Simplified Tesla Coil

Gives 200,000-volt Current for Many Dazzling Experiments

By Kenneth M. Swezey

Purple streamers of sparks from eight to ten inches long, potentials of several hundred thousand volts, beautiful fountains of brush discharge, wireless lights, high-frequency currents that may be taken into the human body without harm and used to perform dozens of amazing experiments — all these are at the instant command of the home experimenter who builds a simple resonance transformer or what is usually called a Tesla coil.

Of all the shapes and sizes a Tesla coil may take, the present coil has been chosen as particularly inexpensive, easy to construct, and yet large enough to perform most of the more spectacular experiments. If the prospective builder happens to be a radio amateur of the old "spark" days and still has the remains of his transmitting apparatus, the whole outfit may be assembled for less than $1.50. If he must buy or build a high-voltage transformer, condenser, spark gap, and tuning inductance, the cost may climb from $10 upward, depending upon the type of equipment desired.

The first essential is a high-voltage transformer capable of stepping up the 110-volt A.C. house current to from 10,000 to 15,000 volts. An old 1/4- or 1/2-kw. amateur transmitting transformer is ideal, or a transformer of the kind used for lighting neon signs may be used. Used or rebuilt transformers of the latter type may be bought quite cheaply from any neon sign repair company. For home workers who wish to build their own, an article on the construction of step-up transformers will appear in a later issue.

A flat tuning coil, consisting of a spiral of about twenty turns of copper or brass ribbon, 1/2 in. wide and spaced about 1/4 in. apart, with a sliding contact, is perhaps the most compact and easily adjusted. Such coils, as parts of discarded amateur or Navy transmitters, may often be picked up in second-hand electrical shops for less than a dollar.
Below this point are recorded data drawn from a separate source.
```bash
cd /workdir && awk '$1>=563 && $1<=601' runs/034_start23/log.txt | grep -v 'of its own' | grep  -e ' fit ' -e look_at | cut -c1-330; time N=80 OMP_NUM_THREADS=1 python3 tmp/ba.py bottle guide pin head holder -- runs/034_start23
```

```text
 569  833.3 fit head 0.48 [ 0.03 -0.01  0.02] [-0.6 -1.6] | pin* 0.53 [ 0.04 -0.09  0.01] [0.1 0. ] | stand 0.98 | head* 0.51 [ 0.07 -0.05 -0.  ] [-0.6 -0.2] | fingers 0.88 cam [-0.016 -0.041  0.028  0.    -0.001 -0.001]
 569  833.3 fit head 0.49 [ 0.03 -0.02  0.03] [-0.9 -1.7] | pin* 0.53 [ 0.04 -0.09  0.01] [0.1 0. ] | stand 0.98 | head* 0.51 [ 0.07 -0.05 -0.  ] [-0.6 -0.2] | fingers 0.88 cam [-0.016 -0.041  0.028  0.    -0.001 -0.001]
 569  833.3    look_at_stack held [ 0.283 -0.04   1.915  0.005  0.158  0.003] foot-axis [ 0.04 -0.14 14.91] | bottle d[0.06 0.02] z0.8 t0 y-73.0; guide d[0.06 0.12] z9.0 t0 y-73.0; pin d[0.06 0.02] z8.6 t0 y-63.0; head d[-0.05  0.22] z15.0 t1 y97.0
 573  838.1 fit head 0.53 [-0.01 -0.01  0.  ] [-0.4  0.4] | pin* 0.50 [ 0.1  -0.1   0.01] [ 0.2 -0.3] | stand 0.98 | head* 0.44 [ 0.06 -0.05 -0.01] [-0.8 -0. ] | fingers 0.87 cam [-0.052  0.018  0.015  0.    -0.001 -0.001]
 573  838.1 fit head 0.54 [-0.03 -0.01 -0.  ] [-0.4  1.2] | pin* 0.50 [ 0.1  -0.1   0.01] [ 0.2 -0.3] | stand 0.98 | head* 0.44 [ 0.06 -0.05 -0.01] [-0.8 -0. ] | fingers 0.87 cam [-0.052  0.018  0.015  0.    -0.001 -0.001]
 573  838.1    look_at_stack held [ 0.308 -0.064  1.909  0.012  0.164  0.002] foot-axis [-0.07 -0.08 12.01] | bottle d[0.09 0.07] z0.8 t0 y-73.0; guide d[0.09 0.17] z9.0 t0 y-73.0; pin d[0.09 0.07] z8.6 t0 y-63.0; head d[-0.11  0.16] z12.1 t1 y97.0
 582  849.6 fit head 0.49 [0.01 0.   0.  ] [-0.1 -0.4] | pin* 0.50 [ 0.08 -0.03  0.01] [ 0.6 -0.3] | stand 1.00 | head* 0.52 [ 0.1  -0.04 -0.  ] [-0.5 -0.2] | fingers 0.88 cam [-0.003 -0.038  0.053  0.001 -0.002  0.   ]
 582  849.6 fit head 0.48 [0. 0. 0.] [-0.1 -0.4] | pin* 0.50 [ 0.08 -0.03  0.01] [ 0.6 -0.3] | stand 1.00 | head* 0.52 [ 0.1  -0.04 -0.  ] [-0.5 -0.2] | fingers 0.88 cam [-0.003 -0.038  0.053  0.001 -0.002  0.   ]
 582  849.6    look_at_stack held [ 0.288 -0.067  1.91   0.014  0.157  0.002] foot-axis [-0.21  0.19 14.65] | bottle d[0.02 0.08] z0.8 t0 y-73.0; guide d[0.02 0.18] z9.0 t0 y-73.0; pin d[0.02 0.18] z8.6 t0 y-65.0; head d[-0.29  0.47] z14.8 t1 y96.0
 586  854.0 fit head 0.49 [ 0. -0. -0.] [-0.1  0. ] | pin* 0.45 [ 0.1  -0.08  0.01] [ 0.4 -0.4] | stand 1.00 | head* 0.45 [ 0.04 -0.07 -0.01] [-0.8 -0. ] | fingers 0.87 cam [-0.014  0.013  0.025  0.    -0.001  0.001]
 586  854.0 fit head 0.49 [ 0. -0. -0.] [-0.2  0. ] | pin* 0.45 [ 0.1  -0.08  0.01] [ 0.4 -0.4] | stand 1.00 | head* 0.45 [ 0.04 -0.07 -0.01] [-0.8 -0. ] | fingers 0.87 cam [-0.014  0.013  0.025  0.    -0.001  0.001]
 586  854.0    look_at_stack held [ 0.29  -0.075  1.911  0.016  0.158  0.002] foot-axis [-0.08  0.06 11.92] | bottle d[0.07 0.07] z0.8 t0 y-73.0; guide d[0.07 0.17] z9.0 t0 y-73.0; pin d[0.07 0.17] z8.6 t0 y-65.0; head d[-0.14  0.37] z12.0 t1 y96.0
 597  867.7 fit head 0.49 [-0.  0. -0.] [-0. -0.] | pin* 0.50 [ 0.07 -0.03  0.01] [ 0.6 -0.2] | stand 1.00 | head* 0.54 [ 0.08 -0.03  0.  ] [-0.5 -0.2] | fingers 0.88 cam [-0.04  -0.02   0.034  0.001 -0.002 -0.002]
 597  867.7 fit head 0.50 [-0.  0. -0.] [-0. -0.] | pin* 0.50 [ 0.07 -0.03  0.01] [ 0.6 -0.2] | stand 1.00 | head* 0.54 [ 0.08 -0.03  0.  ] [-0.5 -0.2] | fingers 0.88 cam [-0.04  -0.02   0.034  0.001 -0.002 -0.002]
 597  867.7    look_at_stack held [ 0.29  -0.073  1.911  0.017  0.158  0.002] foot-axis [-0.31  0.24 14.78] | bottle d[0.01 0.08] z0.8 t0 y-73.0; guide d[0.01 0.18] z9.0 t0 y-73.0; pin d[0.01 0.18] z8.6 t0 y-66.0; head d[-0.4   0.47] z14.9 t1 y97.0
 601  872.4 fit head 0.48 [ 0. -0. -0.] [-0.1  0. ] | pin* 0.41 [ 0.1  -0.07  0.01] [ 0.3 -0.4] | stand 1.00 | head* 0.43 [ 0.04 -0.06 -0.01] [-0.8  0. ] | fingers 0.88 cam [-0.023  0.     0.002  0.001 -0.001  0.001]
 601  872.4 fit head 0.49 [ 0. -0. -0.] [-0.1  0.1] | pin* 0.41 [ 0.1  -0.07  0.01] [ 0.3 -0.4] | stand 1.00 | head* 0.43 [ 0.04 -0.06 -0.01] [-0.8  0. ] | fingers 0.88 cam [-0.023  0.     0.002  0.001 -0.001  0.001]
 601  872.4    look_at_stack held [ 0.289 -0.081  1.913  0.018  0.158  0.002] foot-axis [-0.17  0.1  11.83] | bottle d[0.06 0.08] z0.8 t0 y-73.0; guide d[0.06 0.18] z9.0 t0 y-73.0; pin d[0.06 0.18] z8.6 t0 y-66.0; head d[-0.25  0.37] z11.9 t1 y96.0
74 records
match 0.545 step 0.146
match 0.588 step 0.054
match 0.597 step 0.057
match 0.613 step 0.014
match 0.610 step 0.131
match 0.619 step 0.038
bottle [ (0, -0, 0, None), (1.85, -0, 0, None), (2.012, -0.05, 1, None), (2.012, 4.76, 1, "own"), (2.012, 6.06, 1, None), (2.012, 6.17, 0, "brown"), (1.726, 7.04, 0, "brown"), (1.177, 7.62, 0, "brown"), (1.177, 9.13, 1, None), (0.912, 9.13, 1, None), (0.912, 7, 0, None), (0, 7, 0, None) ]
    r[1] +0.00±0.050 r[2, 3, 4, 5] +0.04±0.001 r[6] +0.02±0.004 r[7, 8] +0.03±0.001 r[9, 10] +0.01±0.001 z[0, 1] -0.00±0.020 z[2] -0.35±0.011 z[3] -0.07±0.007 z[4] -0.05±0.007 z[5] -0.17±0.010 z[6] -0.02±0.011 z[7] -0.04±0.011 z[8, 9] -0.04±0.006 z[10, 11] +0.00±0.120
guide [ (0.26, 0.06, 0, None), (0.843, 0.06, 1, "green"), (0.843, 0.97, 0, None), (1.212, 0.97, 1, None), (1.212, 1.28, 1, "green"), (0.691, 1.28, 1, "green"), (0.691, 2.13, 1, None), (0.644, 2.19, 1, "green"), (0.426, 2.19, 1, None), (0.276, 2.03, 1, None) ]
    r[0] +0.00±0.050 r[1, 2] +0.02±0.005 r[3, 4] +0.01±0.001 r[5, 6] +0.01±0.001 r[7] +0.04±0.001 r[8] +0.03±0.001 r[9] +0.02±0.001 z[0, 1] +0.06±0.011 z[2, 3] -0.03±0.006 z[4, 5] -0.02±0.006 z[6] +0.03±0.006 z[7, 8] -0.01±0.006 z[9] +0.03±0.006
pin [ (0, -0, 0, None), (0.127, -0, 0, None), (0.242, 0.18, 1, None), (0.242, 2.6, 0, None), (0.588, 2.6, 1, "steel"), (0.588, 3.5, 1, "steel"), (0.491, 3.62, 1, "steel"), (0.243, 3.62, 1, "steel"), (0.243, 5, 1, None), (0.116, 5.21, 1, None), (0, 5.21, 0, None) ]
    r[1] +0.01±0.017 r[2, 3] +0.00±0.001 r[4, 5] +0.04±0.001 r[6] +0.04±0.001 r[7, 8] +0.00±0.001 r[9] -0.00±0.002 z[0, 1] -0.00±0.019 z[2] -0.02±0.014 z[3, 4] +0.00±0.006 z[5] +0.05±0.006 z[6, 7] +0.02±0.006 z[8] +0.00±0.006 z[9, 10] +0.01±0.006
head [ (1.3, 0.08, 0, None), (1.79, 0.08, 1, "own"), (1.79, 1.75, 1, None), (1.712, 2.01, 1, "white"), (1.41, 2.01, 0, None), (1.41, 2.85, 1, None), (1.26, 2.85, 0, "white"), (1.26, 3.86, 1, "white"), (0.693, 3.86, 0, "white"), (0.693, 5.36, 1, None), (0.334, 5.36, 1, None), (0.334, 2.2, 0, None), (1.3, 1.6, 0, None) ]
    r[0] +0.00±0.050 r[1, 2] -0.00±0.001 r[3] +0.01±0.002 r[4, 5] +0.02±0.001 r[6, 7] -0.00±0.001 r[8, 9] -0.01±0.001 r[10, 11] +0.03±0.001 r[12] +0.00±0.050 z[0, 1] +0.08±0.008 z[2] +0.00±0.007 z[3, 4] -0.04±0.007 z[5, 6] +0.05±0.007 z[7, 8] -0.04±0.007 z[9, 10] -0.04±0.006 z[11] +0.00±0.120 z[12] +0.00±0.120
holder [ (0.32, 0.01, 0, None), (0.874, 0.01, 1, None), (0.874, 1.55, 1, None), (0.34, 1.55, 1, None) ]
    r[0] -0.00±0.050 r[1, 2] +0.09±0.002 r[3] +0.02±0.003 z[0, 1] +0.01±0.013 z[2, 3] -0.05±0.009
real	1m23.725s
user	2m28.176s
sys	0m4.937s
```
A coil simpler to build may be made by winding a helix of twenty turns of No. 6 bare copper wire on a cylindrical form of notched wooden strips, 8 in. in diameter, with the turns spaced about 3/8 in. The lower end of the coil should be connected to a binding post. The other connection may be made by means of a spring clip, which may be snapped on the heavy wire at any position required.

Any type of spark gap familiar to the old radio amateur may be used. A quenched gap is preferable where silence and utmost efficiency are desired. A rotary gap is almost as effective. An ordinary straight gap, however, with a small electric fan blowing across the electrodes, will serve satisfactorily.

Upon the condenser depends a great deal of the final effectiveness of the entire outfit. For compactness combined with minimum loss, the high voltage mica condenser stands in a class by itself. If the experimenter can obtain a mica condenser with a working voltage exceeding that of his transformer secondary, and a capacity between .002 and .004 microfarads, his
condenser problem will be solved.

His next best bet is to make a condenser with metal foil and glass plates. Select fourteen 8 by 10 in. photographic plates that are free from large air bubbles and scrape off the emulsion after wetting the plates with warm water. Next, cut twenty-eight pieces of thin copper foil or heavy tinfoil as shown.

Some builders apply the metal-foil coatings to the plates with shellac, but the writer has had better results with beeswax. Heat the plates gently in an oven or at a distance above an electric grill or gas flame, and rub a piece of beeswax over one side of one of the plates until a thin coating has been distributed over the entire surface. Before it cools, quickly center one of the pieces of foil on the wax coating and press it into firm contact by means of a photographic roller. The lug should extend 1 1/4 in. above the top of the plate. While the plate is still warm, turn it over and apply the wax and foil to the other side, this time attaching the foil so that the lug comes up at the opposite side.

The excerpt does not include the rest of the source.